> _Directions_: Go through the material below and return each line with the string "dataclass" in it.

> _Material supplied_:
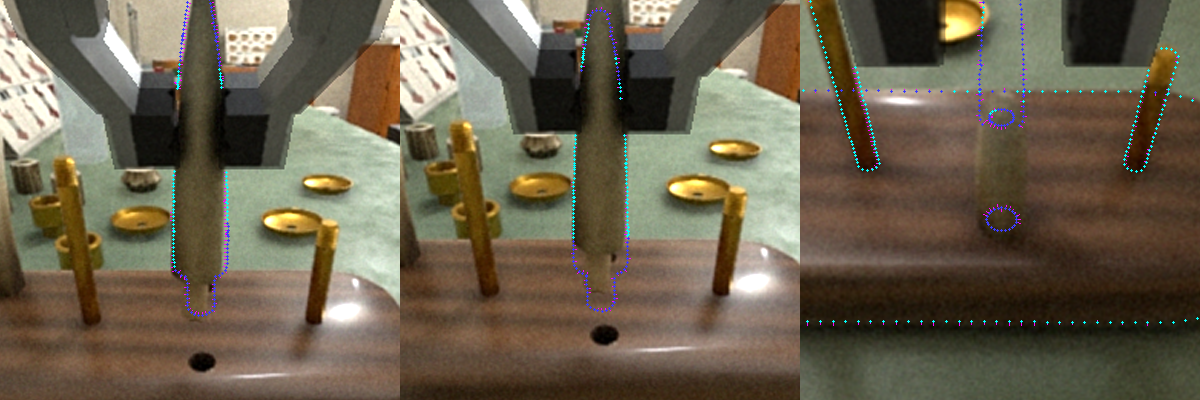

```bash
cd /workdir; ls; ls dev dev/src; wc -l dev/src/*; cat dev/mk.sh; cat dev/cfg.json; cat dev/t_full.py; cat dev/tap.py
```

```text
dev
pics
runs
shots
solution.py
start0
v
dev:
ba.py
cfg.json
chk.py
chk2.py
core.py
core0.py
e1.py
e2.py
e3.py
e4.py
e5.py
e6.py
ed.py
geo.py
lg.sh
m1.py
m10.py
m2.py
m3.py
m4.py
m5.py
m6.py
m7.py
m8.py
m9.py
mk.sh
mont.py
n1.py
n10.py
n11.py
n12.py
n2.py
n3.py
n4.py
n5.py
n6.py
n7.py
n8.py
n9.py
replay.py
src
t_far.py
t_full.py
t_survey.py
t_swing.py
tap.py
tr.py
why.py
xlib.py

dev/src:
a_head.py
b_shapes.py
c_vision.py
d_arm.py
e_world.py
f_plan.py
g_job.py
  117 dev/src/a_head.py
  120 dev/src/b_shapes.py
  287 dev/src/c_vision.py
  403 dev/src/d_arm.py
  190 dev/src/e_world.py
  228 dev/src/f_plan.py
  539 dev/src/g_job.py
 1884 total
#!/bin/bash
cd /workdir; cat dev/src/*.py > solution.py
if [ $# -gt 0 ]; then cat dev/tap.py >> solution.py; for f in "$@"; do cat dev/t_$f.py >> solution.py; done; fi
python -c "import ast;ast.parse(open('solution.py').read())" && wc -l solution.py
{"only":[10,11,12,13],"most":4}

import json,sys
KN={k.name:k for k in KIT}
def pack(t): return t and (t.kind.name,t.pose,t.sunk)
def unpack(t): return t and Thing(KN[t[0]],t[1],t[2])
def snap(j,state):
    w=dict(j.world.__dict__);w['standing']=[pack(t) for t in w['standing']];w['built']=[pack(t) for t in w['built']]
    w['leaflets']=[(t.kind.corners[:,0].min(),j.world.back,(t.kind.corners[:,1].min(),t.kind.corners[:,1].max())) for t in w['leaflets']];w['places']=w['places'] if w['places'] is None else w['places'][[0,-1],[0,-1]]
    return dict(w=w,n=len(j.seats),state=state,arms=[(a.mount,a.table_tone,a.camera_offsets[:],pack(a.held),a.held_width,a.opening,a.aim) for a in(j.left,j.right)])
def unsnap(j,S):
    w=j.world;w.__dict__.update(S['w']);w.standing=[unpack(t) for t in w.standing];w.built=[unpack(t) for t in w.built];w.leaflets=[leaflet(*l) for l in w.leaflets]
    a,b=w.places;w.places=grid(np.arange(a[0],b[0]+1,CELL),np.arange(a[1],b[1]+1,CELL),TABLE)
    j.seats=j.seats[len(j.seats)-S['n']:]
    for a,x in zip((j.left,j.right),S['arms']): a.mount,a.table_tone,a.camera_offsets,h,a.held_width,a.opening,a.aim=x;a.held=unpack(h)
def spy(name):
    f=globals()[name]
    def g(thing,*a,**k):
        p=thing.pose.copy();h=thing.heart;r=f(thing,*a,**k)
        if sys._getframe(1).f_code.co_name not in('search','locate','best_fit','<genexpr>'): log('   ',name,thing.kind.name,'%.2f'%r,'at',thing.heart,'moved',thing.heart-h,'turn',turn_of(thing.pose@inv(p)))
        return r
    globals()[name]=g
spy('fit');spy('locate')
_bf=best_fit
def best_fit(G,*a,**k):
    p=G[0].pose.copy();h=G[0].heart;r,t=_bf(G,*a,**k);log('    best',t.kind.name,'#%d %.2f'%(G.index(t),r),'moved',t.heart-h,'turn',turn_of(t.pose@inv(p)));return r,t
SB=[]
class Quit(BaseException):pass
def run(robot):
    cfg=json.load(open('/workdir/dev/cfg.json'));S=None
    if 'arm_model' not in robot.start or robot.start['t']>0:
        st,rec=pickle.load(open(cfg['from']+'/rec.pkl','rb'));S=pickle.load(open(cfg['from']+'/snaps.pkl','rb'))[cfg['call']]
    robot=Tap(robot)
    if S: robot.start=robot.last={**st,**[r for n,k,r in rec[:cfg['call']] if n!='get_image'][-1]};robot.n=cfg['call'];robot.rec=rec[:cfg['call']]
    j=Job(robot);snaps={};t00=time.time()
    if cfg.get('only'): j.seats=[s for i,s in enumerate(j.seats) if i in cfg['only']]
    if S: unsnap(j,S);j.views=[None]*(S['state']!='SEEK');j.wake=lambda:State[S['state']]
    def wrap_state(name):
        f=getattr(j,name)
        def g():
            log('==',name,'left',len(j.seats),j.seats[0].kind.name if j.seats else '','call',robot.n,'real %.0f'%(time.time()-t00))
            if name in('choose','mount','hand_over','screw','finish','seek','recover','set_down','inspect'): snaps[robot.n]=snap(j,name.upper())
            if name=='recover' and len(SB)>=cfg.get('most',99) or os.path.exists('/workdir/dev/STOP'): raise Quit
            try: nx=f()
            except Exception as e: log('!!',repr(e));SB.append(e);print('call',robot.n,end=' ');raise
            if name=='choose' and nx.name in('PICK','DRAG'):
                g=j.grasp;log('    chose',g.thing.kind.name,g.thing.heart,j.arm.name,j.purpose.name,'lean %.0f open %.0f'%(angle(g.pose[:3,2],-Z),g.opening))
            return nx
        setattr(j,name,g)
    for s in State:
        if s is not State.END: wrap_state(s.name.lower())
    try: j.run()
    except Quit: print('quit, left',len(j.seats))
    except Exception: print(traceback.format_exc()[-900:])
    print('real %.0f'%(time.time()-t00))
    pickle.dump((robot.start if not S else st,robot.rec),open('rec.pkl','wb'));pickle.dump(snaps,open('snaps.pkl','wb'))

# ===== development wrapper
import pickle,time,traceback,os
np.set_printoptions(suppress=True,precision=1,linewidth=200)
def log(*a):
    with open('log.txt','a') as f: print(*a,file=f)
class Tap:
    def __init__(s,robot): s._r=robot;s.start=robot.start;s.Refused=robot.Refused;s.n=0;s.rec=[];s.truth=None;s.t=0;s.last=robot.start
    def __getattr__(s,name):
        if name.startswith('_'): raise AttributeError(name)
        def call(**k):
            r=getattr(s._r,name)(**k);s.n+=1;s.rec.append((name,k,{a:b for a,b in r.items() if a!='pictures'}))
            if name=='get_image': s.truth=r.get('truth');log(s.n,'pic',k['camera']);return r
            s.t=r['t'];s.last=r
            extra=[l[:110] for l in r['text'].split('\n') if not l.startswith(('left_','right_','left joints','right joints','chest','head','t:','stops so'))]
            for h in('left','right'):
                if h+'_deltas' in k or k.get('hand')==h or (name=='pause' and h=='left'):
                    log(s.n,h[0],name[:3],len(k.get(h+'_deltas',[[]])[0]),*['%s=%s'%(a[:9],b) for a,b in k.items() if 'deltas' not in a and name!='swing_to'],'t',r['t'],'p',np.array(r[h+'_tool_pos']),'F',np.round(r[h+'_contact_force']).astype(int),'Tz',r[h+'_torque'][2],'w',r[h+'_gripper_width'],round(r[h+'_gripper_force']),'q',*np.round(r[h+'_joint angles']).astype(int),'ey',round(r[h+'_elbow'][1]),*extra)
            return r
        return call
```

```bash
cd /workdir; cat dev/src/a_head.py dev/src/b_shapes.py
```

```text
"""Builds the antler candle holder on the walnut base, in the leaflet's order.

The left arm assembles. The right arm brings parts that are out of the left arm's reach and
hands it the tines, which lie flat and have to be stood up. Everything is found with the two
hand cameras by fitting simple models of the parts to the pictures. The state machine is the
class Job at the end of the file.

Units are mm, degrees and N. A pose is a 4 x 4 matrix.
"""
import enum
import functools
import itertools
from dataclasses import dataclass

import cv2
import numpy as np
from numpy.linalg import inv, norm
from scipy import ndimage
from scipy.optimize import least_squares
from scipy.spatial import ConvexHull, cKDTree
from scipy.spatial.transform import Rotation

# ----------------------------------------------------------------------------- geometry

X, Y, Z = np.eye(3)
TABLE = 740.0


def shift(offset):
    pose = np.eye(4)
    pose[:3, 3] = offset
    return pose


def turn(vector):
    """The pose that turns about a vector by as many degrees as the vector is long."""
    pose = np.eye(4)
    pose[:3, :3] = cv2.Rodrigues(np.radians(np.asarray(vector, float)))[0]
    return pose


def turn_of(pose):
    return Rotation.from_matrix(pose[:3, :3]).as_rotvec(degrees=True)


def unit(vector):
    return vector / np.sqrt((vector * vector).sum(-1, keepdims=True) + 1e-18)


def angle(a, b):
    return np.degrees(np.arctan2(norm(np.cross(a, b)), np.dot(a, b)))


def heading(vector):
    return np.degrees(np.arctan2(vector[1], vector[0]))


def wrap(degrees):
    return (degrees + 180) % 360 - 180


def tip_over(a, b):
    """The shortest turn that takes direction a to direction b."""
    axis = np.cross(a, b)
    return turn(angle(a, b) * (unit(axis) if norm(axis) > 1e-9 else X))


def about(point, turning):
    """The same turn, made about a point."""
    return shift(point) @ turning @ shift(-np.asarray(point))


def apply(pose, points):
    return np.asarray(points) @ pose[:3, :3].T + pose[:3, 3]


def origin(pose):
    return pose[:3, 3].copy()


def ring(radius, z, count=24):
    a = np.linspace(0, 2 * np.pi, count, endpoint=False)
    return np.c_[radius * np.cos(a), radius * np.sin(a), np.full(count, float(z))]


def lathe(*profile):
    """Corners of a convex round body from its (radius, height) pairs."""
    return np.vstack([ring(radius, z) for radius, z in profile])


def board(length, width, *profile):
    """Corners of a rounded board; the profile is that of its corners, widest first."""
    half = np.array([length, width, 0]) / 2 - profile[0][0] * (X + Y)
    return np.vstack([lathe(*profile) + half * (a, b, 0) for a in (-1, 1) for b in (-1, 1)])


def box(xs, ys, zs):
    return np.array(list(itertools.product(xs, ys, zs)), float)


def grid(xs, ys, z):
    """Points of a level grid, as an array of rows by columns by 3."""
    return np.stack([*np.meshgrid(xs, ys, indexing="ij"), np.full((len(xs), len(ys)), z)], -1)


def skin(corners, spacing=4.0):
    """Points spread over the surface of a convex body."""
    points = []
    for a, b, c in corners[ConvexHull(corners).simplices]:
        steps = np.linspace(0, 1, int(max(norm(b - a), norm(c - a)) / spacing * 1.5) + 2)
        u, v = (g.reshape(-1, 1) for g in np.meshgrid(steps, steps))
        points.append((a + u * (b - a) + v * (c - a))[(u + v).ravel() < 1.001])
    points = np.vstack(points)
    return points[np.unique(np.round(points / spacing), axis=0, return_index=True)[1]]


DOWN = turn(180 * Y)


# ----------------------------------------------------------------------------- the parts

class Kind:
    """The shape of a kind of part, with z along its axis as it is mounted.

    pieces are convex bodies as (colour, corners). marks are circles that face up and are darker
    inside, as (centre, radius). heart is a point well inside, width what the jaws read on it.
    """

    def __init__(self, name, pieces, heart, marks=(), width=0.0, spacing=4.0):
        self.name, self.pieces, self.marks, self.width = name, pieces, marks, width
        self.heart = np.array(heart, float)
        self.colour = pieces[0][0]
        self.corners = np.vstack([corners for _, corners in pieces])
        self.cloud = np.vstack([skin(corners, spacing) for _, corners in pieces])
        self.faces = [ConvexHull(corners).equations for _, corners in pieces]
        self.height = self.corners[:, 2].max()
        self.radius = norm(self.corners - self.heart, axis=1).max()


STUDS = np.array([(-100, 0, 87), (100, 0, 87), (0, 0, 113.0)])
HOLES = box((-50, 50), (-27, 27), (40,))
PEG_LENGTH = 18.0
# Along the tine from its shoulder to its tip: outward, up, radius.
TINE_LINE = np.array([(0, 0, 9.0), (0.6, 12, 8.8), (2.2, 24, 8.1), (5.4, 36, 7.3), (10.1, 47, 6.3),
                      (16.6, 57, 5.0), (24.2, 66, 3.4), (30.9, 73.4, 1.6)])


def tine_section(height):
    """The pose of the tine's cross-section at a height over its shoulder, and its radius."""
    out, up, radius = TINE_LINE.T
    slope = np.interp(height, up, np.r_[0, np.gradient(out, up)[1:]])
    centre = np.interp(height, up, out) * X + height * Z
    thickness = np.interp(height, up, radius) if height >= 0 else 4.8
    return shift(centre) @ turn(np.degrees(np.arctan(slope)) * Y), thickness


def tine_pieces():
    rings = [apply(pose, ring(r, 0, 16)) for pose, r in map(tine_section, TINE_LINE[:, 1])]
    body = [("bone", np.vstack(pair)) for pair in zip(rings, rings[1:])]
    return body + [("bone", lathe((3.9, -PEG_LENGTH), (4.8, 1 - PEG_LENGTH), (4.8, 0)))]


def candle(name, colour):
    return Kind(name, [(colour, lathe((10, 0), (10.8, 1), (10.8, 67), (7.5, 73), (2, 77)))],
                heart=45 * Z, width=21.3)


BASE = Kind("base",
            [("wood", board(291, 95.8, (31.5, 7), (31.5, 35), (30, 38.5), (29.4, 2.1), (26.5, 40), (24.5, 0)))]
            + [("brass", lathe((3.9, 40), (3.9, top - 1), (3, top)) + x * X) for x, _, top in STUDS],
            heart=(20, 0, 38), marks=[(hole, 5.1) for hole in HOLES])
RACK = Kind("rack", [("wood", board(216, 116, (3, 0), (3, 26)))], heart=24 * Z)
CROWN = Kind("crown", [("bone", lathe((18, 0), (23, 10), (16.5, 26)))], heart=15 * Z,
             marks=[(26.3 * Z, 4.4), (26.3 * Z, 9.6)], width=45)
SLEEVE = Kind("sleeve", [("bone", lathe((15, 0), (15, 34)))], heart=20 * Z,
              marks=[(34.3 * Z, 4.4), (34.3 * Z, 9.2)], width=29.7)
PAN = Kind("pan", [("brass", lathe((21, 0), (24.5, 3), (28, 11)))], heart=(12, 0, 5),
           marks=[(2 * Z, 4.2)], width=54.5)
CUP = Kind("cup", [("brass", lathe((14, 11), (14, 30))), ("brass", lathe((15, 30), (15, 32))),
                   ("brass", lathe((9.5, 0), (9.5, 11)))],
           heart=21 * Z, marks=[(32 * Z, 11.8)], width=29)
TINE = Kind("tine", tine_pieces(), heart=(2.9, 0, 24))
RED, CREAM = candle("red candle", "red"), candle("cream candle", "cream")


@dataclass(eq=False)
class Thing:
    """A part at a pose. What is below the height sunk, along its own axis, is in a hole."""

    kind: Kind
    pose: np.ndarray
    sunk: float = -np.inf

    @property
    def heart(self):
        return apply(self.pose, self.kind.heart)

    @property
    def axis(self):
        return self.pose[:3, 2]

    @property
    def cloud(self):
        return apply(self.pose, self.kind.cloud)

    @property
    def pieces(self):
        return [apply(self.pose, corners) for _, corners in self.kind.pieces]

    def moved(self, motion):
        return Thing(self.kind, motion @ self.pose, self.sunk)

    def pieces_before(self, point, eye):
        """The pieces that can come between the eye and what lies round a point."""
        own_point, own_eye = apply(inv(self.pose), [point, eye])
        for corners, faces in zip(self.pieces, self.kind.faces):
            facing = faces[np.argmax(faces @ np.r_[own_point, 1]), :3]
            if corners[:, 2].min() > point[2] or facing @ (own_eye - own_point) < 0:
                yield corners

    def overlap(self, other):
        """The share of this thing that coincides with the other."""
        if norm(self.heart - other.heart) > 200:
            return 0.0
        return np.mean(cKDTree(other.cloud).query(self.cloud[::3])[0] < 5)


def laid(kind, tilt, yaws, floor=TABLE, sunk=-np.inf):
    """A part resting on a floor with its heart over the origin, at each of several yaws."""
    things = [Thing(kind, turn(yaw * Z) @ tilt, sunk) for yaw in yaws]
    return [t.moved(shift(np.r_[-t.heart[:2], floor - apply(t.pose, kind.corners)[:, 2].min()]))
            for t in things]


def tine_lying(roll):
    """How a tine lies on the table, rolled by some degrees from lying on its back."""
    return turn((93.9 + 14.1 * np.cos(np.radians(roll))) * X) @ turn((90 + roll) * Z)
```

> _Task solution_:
from dataclasses import dataclass
@dataclass(eq=False)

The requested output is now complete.